Ask a Marketer: Chris Gefvert

We asked Chris Gefvert, Director of Marketing & e-commerce at Allied Wire & Cable a few questions about how Marketing and Sales work together in his organization. Take a read below.

  1. Describe how your customer-facing sales teams use your organization’s marketing.

Our goal in marketing is to make the sales team’s job as simple and easy as possible. Full stop. Informing potential customers about the company before they speak to sales, saves a rep from pitching. Providing content educates them so reps don’t have to answer basic questions. Engaging them enough to raise their hand and request products saves the reps a game of cold phone tag. From the very start of the customer journey, each touch within our marketing operation acts as a force multiplier to sales efficiency.

  1. What is your Management’s approach to aligning sales and marketing?

In the B2B space, the common answer when each is asked about the other is usually “Marketing JUST makes pretty pictures, and Sales are JUST order-takers.” We’ve struggled with the paradigm of this unequal workload and impact perception between sales and marketing, and honestly, the root cause of misalignment is as simple as poor understanding. It’s a fascinating paradox that the two departments of an organization most skilled in communication are the ones at fault here, yet it is almost universal across industries.

We foster the understanding that both marketing and sales play an integral part in the customer journey and they’re part of one larger revenue operations team. Close-ready leads don’t appear out of thin air without marketing and there’s never a single cent of revenue without the sales team. To hammer home this idea of being on the same team, we developed a “RevOps Machine” diagram as a visual storytelling device to help align the teams for each campaign – almost like a technical flowchart of all customer touch points throughout the funnel. Whenever a new idea, campaign, or process improvement is communicated to either team, our Rube-Goldberg-like model is used and tiny customers are processed through each step to show the impact of even the smallest facet can have weight in the overall journey.

  1. How do you reinforce marketing messaging for your sales reps?

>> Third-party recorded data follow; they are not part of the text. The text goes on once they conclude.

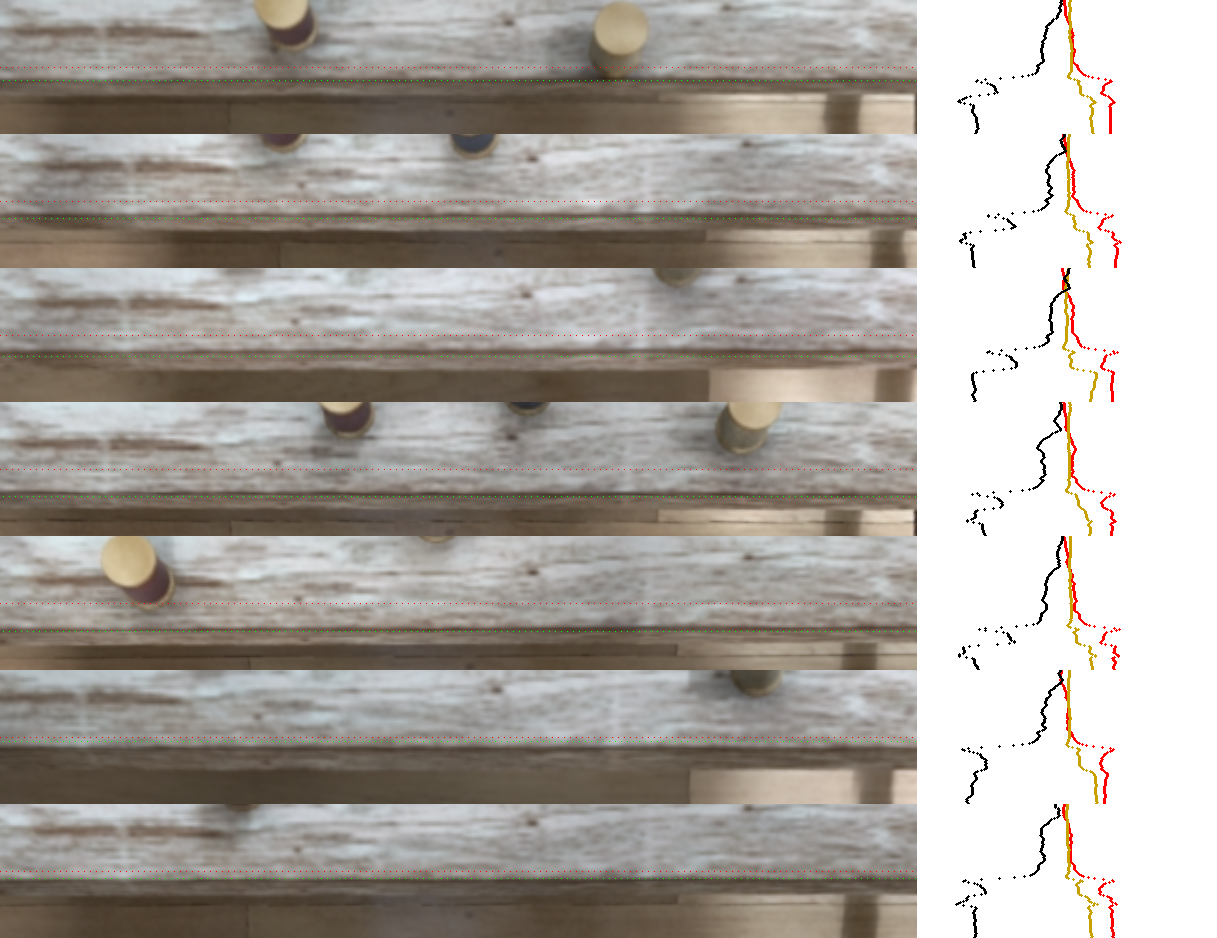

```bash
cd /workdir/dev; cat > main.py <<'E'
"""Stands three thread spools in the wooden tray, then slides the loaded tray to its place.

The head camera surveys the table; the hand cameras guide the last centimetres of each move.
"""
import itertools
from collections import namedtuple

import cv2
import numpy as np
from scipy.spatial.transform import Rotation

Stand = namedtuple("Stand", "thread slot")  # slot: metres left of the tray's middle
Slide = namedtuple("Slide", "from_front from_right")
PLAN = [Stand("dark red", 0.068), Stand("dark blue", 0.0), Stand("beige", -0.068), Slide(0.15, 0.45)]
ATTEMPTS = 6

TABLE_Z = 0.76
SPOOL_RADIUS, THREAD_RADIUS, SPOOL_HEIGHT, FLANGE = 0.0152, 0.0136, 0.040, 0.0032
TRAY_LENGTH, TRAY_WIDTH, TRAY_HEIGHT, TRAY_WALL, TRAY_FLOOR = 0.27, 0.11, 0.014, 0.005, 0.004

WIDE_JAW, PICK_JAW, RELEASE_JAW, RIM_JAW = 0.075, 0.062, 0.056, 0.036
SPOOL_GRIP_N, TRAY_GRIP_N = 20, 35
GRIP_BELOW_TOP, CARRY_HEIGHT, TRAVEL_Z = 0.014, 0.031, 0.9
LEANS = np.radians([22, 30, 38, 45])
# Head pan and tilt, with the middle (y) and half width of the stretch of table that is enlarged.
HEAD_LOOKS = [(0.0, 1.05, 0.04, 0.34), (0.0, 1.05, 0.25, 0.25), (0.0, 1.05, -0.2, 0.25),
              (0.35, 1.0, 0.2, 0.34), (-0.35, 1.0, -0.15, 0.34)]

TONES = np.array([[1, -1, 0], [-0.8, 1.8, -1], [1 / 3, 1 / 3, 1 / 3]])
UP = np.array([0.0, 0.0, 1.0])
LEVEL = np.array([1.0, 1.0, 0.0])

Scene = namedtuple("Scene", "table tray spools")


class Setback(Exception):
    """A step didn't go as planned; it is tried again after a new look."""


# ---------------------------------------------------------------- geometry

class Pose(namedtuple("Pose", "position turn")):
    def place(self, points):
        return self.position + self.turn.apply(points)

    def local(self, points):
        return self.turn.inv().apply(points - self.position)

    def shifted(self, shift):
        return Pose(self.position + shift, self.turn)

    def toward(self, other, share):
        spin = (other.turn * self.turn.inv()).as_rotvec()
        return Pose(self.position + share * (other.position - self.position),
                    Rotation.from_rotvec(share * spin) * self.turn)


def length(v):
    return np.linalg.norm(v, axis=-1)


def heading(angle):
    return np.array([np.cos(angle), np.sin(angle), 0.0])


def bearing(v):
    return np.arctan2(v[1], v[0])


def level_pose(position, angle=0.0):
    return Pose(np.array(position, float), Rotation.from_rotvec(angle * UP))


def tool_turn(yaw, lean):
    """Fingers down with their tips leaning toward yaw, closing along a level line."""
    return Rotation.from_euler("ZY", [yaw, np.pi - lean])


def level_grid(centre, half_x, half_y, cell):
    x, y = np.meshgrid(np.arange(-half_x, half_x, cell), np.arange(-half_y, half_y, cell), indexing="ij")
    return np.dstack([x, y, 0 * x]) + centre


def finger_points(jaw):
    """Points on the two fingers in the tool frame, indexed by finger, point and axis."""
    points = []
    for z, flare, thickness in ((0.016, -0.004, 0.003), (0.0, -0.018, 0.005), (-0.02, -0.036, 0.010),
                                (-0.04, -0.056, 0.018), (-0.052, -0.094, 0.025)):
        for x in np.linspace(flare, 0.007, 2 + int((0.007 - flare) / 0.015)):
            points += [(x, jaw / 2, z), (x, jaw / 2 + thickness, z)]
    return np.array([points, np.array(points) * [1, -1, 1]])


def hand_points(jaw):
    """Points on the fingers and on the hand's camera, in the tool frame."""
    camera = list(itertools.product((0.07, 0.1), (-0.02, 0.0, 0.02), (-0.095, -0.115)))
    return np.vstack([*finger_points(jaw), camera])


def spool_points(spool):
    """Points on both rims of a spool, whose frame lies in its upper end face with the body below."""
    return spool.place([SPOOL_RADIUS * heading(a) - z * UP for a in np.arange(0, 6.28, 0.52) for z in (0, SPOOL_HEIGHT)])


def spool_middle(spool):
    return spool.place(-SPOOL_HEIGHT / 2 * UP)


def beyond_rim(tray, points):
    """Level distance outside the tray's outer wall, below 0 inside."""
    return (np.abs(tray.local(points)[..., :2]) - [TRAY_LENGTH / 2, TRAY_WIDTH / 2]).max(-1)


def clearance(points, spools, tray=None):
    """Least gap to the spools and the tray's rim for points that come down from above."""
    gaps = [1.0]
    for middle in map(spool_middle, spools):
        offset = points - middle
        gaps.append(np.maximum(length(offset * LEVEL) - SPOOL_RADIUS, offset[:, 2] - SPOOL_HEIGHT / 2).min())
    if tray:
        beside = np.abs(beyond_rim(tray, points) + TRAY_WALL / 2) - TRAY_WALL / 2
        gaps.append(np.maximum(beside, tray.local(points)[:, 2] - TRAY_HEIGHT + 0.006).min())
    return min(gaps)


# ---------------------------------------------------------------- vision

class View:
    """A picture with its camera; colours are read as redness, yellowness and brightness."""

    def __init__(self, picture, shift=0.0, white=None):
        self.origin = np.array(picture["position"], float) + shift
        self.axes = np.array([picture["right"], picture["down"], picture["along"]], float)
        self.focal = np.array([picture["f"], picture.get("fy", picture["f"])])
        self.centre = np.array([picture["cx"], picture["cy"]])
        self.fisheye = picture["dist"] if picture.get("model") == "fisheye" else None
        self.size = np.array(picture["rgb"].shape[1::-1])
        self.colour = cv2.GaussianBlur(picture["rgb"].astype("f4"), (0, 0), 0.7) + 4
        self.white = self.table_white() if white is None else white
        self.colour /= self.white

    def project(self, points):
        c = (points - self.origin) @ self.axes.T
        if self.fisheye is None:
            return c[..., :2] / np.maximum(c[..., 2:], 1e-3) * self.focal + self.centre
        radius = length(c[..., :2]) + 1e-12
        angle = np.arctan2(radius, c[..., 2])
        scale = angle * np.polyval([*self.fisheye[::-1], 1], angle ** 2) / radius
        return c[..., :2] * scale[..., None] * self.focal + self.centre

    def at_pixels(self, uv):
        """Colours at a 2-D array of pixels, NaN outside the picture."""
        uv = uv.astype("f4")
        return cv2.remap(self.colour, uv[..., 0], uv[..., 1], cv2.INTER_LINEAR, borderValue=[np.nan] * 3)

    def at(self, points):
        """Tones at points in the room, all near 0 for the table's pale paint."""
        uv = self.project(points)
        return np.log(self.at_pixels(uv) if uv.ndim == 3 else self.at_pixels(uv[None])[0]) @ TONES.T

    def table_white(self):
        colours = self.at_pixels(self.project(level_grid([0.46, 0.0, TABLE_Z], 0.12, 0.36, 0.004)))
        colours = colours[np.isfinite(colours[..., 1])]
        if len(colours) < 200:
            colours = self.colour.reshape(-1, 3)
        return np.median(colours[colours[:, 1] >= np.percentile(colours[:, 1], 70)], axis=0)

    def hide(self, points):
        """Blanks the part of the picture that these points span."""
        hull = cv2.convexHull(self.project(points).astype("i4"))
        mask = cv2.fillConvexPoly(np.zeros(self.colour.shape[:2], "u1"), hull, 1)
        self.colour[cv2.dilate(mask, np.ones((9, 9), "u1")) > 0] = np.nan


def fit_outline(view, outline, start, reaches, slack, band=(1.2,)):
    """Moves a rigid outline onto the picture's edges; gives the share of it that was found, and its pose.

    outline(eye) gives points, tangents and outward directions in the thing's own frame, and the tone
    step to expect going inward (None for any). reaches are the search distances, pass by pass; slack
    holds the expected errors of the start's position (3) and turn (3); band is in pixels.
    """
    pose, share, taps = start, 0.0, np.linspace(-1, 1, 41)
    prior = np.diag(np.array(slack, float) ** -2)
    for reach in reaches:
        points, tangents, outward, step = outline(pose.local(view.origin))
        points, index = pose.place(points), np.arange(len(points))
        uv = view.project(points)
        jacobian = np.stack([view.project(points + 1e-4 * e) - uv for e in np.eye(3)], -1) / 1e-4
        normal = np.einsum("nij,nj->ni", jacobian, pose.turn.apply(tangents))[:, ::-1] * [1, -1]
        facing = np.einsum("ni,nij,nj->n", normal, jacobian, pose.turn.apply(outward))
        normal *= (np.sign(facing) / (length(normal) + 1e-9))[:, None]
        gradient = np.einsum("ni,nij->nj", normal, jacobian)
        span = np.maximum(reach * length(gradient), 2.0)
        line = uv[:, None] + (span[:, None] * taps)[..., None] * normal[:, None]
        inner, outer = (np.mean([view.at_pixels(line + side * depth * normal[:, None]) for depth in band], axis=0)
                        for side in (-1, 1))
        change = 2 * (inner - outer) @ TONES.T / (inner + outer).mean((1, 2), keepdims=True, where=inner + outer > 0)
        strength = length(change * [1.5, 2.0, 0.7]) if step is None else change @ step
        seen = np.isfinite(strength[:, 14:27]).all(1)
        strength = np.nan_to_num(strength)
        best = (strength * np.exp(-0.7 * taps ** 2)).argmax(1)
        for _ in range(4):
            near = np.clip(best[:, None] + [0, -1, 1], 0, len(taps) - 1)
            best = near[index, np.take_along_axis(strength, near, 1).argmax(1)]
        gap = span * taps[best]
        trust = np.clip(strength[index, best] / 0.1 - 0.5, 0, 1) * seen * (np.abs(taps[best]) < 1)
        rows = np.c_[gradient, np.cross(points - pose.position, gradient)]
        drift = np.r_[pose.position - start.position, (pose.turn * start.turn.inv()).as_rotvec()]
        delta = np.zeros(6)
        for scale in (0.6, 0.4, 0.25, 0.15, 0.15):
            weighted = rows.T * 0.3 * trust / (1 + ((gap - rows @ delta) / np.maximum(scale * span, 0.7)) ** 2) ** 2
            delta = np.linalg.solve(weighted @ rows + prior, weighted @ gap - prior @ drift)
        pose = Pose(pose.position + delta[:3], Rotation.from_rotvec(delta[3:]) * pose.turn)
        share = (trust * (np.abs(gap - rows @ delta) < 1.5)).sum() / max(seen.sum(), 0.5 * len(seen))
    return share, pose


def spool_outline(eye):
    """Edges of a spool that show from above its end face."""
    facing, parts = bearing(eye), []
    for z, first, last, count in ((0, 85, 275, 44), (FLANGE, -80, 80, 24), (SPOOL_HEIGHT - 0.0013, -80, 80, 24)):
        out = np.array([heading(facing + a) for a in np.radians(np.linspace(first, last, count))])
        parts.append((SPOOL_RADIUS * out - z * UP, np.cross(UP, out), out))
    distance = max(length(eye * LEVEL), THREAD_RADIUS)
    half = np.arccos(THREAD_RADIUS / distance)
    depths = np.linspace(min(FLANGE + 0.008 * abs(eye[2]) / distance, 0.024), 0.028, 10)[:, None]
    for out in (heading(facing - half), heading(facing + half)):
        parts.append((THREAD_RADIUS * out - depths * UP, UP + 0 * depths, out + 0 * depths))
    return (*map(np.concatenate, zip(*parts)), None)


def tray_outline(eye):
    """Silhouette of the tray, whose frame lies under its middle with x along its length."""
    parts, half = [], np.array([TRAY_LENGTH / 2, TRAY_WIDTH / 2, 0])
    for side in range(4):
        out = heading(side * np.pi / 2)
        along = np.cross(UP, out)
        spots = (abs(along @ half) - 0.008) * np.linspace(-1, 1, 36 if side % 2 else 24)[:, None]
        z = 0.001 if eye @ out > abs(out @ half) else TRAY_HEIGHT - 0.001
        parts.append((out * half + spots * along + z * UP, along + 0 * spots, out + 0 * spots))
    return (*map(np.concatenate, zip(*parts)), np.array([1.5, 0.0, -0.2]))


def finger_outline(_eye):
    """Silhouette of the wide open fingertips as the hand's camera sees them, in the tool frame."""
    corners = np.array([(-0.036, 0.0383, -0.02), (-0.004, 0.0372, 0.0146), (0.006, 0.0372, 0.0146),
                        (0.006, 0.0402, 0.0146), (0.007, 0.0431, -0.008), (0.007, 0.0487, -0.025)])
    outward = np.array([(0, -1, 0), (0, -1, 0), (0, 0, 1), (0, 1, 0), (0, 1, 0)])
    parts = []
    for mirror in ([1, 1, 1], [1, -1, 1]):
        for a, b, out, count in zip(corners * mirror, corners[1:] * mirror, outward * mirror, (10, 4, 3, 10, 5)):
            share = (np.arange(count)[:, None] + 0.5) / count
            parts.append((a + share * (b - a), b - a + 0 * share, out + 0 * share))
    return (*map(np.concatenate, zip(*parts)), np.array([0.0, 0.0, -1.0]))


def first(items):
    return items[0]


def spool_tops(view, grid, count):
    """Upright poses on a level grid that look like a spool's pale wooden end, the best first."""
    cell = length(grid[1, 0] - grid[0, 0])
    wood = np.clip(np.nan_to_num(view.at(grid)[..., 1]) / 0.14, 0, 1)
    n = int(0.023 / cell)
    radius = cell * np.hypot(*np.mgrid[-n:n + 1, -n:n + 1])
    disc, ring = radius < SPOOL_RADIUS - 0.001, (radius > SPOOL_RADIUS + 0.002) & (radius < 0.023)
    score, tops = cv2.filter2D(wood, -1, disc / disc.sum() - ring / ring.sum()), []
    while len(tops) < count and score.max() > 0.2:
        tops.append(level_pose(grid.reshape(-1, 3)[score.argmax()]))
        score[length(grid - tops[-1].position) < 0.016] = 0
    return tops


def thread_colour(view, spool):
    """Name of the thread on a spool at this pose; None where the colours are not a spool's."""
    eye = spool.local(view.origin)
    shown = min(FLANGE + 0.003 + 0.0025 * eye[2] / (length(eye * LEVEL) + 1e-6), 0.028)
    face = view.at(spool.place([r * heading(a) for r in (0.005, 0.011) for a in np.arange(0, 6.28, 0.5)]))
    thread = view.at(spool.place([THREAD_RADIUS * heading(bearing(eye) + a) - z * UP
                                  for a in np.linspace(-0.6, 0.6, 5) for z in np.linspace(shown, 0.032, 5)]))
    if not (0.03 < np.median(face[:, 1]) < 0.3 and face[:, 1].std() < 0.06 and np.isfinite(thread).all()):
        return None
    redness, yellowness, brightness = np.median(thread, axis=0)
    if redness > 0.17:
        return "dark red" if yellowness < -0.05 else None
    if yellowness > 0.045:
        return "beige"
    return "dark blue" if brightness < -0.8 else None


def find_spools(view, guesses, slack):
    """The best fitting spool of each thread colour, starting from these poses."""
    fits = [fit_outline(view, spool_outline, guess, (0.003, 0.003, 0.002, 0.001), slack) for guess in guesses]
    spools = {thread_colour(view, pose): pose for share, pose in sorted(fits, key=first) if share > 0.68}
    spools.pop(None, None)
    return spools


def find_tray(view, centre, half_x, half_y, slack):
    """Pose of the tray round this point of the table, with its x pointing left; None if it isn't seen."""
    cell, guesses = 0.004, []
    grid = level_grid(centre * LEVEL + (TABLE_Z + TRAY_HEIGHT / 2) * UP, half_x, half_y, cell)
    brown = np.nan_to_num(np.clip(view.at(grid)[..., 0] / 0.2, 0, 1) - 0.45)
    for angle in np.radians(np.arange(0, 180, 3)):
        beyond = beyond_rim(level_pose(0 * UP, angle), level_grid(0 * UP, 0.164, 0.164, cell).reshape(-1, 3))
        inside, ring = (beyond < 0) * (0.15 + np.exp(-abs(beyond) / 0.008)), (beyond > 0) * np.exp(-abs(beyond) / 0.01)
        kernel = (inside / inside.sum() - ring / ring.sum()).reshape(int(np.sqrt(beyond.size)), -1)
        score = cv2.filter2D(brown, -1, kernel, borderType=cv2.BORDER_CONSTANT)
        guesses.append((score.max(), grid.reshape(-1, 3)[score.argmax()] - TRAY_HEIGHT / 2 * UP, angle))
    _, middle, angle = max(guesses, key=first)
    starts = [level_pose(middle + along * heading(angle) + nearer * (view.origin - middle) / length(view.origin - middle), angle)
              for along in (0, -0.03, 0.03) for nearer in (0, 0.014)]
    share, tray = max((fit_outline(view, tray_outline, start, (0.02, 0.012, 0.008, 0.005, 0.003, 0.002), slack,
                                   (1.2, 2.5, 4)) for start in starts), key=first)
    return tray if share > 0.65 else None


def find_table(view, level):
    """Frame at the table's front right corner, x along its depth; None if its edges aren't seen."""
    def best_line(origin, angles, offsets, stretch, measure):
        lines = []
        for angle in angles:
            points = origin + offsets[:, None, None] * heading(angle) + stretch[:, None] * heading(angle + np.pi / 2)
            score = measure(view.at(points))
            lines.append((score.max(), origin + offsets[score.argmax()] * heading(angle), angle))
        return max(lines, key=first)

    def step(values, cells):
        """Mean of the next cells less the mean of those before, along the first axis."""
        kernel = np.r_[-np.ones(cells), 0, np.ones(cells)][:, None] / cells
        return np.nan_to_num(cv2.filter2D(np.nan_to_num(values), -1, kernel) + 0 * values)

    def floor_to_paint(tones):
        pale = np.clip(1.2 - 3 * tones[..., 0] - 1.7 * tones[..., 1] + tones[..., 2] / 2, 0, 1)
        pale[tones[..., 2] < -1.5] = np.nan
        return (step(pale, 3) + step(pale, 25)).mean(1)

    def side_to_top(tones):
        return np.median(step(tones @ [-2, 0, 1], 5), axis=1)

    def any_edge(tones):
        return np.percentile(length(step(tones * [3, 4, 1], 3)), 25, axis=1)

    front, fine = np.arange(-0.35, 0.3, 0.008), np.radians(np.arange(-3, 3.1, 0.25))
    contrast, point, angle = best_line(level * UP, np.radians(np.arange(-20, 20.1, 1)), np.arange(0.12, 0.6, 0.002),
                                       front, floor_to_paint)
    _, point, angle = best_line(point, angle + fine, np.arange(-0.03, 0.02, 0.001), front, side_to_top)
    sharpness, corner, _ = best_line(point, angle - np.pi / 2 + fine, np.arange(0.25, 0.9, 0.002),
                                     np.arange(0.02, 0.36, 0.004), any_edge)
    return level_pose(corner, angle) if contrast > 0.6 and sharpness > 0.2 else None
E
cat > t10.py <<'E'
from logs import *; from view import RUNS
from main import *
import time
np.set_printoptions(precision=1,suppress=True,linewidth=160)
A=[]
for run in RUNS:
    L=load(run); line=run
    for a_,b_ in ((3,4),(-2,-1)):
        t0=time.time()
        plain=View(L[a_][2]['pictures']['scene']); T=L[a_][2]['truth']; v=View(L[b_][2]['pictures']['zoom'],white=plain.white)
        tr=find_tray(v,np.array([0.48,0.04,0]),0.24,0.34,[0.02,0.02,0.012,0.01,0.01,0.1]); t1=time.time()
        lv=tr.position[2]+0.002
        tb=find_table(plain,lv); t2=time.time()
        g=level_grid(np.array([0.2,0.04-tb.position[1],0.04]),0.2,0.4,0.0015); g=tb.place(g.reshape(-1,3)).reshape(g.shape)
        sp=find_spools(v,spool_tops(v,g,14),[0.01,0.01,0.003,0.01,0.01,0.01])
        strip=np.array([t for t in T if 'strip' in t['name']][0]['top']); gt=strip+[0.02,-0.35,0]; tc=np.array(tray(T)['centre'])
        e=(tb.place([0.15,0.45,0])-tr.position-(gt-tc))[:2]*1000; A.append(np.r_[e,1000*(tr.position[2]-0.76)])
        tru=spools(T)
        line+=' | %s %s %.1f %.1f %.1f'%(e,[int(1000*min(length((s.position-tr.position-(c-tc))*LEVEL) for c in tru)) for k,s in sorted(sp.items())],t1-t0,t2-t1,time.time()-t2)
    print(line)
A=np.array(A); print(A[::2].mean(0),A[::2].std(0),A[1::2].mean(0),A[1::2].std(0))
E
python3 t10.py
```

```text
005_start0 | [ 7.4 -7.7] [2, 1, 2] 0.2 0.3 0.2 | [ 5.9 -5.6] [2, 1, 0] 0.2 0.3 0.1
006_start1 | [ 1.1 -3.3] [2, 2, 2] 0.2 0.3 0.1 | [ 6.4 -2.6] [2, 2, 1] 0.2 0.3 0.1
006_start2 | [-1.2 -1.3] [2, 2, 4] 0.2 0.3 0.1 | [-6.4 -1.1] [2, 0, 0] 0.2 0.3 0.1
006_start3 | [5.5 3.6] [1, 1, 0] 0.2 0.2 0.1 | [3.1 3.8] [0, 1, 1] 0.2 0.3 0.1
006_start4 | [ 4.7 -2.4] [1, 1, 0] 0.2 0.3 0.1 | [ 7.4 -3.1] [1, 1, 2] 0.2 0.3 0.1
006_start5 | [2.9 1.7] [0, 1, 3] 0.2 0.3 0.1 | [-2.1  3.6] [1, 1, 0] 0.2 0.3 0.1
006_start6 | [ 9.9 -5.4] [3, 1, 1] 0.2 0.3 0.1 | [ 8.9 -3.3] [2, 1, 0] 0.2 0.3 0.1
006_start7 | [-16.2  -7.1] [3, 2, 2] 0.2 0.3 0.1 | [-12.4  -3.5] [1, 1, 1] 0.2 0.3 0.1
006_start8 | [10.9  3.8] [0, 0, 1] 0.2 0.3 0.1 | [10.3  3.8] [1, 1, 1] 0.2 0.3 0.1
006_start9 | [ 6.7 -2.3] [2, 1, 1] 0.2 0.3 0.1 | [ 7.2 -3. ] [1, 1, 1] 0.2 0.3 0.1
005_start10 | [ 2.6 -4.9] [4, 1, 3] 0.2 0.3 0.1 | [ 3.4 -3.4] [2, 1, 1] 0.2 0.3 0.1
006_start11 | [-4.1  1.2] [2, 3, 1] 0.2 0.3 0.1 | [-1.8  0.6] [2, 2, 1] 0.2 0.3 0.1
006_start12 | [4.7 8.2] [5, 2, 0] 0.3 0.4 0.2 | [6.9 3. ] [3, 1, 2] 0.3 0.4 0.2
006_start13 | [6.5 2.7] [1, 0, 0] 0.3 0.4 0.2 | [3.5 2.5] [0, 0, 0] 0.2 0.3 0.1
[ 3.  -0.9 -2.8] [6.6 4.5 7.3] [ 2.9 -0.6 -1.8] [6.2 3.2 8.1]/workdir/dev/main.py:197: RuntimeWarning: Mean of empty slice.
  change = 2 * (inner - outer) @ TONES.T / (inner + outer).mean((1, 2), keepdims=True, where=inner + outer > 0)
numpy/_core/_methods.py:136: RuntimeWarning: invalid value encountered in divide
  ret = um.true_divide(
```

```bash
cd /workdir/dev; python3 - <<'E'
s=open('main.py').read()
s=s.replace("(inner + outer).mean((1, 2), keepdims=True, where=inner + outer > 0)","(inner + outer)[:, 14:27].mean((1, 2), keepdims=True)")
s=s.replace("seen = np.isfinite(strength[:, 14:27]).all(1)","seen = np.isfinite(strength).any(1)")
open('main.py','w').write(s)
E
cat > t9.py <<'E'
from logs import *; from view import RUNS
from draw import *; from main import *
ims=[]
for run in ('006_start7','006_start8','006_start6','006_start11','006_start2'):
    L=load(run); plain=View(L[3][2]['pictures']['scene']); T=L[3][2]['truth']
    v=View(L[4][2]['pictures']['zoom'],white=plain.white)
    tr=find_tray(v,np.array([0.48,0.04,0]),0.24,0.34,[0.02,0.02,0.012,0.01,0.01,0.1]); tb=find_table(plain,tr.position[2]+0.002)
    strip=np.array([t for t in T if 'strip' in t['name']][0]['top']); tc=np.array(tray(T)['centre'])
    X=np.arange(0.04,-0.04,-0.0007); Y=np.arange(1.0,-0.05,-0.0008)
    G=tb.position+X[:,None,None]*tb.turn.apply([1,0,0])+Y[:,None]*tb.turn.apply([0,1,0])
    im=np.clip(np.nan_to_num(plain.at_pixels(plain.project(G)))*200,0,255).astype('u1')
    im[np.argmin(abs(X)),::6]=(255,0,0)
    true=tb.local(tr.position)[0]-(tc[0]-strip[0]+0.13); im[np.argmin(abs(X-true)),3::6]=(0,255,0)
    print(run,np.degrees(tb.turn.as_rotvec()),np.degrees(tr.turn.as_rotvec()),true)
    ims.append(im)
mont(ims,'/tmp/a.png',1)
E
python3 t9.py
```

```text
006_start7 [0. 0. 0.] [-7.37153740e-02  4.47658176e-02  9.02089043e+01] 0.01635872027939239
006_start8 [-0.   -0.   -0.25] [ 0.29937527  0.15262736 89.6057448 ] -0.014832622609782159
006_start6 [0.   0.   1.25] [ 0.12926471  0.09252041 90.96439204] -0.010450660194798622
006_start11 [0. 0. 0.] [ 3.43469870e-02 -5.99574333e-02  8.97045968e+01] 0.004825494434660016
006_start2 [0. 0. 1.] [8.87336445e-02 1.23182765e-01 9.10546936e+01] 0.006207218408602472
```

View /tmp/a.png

It’s an ongoing evolution – a perpetual cycle. Our marketing message is crafted by just listening to salespeople, not just in meetings, but on calls and emails with their customers, even in interactions with other salespeople on the floor. On a given day, our sales team speaks to countless more customers than we do in marketing, so it only makes sense to develop our messaging… well, right from the horse’s mouth. We take common themes, notable trends, and industry lingo and then root them in our brand and promotional messages as solutions to the customers’ current PBOs. It’s not so much us reinforcing marketing messaging for our sales reps, but them reinforcing our marketing messaging.

  1. What advice would you give to other marketing leaders as it relates to sales?

I cannot stress it enough – constant communication and feedback. Ask a sales rep at random “how did our last campaign positively affect you and your customers?” If they don’t give a glowing review, was it successful?

Take a full week and do a “ride-along” with different members of the sales team. Customer service, sales reps, key account executives, sales managers, everyone. Each has unique sales functions, day-to-day issues, even customer types, etc. and they all have a better pulse on YOUR target marketing personas than any focus group or CAB. As a marketer, a single day in the bullpen yields a month’s worth of customer and product knowledge.